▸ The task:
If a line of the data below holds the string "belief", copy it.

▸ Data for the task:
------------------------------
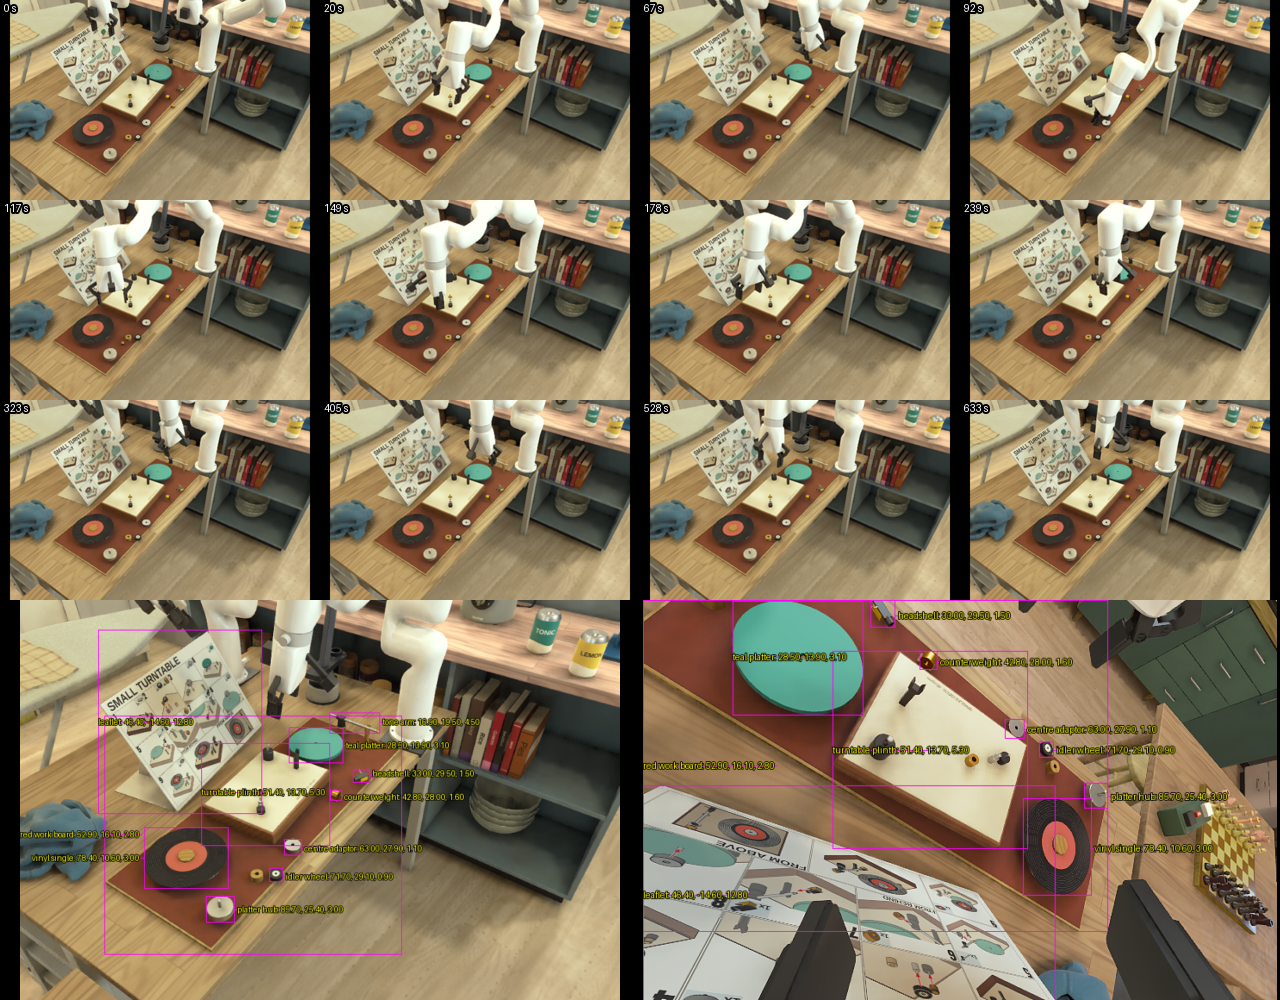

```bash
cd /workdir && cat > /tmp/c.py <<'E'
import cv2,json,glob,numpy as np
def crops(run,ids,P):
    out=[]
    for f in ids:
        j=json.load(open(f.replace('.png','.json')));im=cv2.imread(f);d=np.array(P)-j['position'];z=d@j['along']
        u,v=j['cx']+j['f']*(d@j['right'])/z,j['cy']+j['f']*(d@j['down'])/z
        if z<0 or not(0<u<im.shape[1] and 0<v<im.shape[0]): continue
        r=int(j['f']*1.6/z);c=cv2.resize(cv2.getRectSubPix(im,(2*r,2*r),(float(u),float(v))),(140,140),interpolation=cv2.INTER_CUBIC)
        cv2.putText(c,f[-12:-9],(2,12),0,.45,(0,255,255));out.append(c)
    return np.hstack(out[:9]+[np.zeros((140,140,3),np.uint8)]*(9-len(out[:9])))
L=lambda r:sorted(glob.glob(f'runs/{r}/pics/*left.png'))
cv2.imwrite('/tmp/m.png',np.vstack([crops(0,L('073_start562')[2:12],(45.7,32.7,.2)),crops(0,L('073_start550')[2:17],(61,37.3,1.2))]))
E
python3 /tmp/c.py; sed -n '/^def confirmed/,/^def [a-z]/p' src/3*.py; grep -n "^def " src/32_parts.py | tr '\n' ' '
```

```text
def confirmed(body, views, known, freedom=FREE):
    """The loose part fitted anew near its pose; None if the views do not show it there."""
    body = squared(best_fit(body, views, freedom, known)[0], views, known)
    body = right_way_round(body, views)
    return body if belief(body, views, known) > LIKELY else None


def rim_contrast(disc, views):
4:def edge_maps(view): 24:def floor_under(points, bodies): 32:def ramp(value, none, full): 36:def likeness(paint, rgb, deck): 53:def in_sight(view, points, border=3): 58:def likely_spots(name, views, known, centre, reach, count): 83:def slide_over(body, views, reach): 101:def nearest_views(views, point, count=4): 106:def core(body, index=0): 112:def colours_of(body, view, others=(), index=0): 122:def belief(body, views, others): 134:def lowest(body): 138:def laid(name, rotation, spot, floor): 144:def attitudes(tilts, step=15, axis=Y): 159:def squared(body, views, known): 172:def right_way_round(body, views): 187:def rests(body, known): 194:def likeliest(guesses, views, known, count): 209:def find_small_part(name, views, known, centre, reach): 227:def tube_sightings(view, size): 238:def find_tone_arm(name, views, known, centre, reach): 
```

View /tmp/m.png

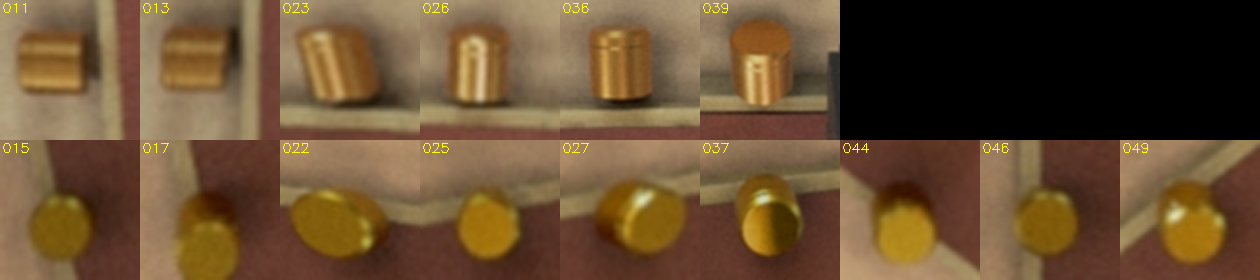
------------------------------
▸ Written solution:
    return body if belief(body, views, known) > LIKELY else None
4:def edge_maps(view): 24:def floor_under(points, bodies): 32:def ramp(value, none, full): 36:def likeness(paint, rgb, deck): 53:def in_sight(view, points, border=3): 58:def likely_spots(name, views, known, centre, reach, count): 83:def slide_over(body, views, reach): 101:def nearest_views(views, point, count=4): 106:def core(body, index=0): 112:def colours_of(body, view, others=(), index=0): 122:def belief(body, views, others): 134:def lowest(body): 138:def laid(name, rotation, spot, floor): 144:def attitudes(tilts, step=15, axis=Y): 159:def squared(body, views, known): 172:def right_way_round(body, views): 187:def rests(body, known): 194:def likeliest(guesses, views, known, count): 209:def find_small_part(name, views, known, centre, reach): 227:def tube_sightings(view, size): 238:def find_tone_arm(name, views, known, centre, reach): 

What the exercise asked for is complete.